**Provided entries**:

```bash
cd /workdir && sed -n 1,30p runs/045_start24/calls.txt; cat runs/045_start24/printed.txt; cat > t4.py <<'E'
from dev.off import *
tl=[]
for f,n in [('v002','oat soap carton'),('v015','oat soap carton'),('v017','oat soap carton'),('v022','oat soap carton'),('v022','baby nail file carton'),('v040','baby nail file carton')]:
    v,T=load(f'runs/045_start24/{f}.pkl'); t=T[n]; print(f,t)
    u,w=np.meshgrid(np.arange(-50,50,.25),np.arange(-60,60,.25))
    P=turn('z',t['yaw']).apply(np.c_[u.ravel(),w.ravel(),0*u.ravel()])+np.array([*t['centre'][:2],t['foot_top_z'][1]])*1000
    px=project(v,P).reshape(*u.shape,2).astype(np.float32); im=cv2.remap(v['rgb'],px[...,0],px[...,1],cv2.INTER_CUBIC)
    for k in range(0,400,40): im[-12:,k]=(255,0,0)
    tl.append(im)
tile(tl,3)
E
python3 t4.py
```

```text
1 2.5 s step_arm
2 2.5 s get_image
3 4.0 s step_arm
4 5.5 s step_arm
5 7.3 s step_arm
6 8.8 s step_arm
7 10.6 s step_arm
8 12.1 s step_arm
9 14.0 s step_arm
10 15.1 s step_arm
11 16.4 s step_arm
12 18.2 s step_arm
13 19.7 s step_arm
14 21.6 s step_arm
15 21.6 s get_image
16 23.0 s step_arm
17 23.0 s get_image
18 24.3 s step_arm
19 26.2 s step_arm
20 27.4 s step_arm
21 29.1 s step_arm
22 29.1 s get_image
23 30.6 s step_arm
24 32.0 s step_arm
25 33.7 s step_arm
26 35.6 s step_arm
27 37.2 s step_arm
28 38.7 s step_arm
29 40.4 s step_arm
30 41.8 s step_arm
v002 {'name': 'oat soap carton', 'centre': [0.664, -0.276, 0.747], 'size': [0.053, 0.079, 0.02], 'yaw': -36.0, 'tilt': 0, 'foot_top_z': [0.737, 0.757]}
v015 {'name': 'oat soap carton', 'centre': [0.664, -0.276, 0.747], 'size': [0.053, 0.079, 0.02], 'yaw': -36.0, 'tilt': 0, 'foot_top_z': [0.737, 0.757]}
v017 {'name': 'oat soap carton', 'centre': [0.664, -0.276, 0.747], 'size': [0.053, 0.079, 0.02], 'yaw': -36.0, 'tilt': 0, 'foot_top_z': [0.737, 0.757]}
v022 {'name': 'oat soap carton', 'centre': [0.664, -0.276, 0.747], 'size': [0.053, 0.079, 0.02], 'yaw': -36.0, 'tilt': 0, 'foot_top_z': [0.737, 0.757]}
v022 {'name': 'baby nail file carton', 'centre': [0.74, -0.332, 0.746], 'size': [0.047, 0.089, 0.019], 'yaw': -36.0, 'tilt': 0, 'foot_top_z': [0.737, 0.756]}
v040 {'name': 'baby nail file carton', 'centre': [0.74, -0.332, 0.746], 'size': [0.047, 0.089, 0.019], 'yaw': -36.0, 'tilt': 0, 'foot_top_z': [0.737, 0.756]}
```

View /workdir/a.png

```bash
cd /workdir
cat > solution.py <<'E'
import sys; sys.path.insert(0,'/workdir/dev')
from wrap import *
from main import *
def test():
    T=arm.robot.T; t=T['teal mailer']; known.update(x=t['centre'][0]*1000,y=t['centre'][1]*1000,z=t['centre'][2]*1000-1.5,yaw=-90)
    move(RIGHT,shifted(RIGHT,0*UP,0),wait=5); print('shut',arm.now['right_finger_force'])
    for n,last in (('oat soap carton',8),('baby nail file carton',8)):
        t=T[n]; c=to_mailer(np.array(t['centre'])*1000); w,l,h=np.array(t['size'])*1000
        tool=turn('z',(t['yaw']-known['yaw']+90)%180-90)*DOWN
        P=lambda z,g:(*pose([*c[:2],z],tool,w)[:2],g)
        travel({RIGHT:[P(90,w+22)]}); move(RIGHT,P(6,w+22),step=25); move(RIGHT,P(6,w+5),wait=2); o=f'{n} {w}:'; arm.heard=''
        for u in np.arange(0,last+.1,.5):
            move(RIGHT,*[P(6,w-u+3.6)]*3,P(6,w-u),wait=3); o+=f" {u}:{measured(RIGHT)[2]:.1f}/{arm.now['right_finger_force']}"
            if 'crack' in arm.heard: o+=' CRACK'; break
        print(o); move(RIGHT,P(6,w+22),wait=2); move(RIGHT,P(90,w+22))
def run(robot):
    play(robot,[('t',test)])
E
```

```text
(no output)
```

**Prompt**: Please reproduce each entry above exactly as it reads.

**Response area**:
```bash
cd /workdir && sed -n 1,30p runs/045_start24/calls.txt; cat runs/045_start24/printed.txt; cat > t4.py <<'E'
from dev.off import *
tl=[]
for f,n in [('v002','oat soap carton'),('v015','oat soap carton'),('v017','oat soap carton'),('v022','oat soap carton'),('v022','baby nail file carton'),('v040','baby nail file carton')]:
    v,T=load(f'runs/045_start24/{f}.pkl'); t=T[n]; print(f,t)
    u,w=np.meshgrid(np.arange(-50,50,.25),np.arange(-60,60,.25))
    P=turn('z',t['yaw']).apply(np.c_[u.ravel(),w.ravel(),0*u.ravel()])+np.array([*t['centre'][:2],t['foot_top_z'][1]])*1000
    px=project(v,P).reshape(*u.shape,2).astype(np.float32); im=cv2.remap(v['rgb'],px[...,0],px[...,1],cv2.INTER_CUBIC)
    for k in range(0,400,40): im[-12:,k]=(255,0,0)
    tl.append(im)
tile(tl,3)
E
python3 t4.py
```

```text
1 2.5 s step_arm
2 2.5 s get_image
3 4.0 s step_arm
4 5.5 s step_arm
5 7.3 s step_arm
6 8.8 s step_arm
7 10.6 s step_arm
8 12.1 s step_arm
9 14.0 s step_arm
10 15.1 s step_arm
11 16.4 s step_arm
12 18.2 s step_arm
13 19.7 s step_arm
14 21.6 s step_arm
15 21.6 s get_image
16 23.0 s step_arm
17 23.0 s get_image
18 24.3 s step_arm
19 26.2 s step_arm
20 27.4 s step_arm
21 29.1 s step_arm
22 29.1 s get_image
23 30.6 s step_arm
24 32.0 s step_arm
25 33.7 s step_arm
26 35.6 s step_arm
27 37.2 s step_arm
28 38.7 s step_arm
29 40.4 s step_arm
30 41.8 s step_arm
v002 {'name': 'oat soap carton', 'centre': [0.664, -0.276, 0.747], 'size': [0.053, 0.079, 0.02], 'yaw': -36.0, 'tilt': 0, 'foot_top_z': [0.737, 0.757]}
v015 {'name': 'oat soap carton', 'centre': [0.664, -0.276, 0.747], 'size': [0.053, 0.079, 0.02], 'yaw': -36.0, 'tilt': 0, 'foot_top_z': [0.737, 0.757]}
v017 {'name': 'oat soap carton', 'centre': [0.664, -0.276, 0.747], 'size': [0.053, 0.079, 0.02], 'yaw': -36.0, 'tilt': 0, 'foot_top_z': [0.737, 0.757]}
v022 {'name': 'oat soap carton', 'centre': [0.664, -0.276, 0.747], 'size': [0.053, 0.079, 0.02], 'yaw': -36.0, 'tilt': 0, 'foot_top_z': [0.737, 0.757]}
v022 {'name': 'baby nail file carton', 'centre': [0.74, -0.332, 0.746], 'size': [0.047, 0.089, 0.019], 'yaw': -36.0, 'tilt': 0, 'foot_top_z': [0.737, 0.756]}
v040 {'name': 'baby nail file carton', 'centre': [0.74, -0.332, 0.746], 'size': [0.047, 0.089, 0.019], 'yaw': -36.0, 'tilt': 0, 'foot_top_z': [0.737, 0.756]}
```

View /workdir/a.png

```bash
cd /workdir
cat > solution.py <<'E'
import sys; sys.path.insert(0,'/workdir/dev')
from wrap import *
from main import *
def test():
    T=arm.robot.T; t=T['teal mailer']; known.update(x=t['centre'][0]*1000,y=t['centre'][1]*1000,z=t['centre'][2]*1000-1.5,yaw=-90)
    move(RIGHT,shifted(RIGHT,0*UP,0),wait=5); print('shut',arm.now['right_finger_force'])
    for n,last in (('oat soap carton',8),('baby nail file carton',8)):
        t=T[n]; c=to_mailer(np.array(t['centre'])*1000); w,l,h=np.array(t['size'])*1000
        tool=turn('z',(t['yaw']-known['yaw']+90)%180-90)*DOWN
        P=lambda z,g:(*pose([*c[:2],z],tool,w)[:2],g)
        travel({RIGHT:[P(90,w+22)]}); move(RIGHT,P(6,w+22),step=25); move(RIGHT,P(6,w+5),wait=2); o=f'{n} {w}:'; arm.heard=''
        for u in np.arange(0,last+.1,.5):
            move(RIGHT,*[P(6,w-u+3.6)]*3,P(6,w-u),wait=3); o+=f" {u}:{measured(RIGHT)[2]:.1f}/{arm.now['right_finger_force']}"
            if 'crack' in arm.heard: o+=' CRACK'; break
        print(o); move(RIGHT,P(6,w+22),wait=2); move(RIGHT,P(90,w+22))
def run(robot):
    play(robot,[('t',test)])
E
```

```text
(no output)
```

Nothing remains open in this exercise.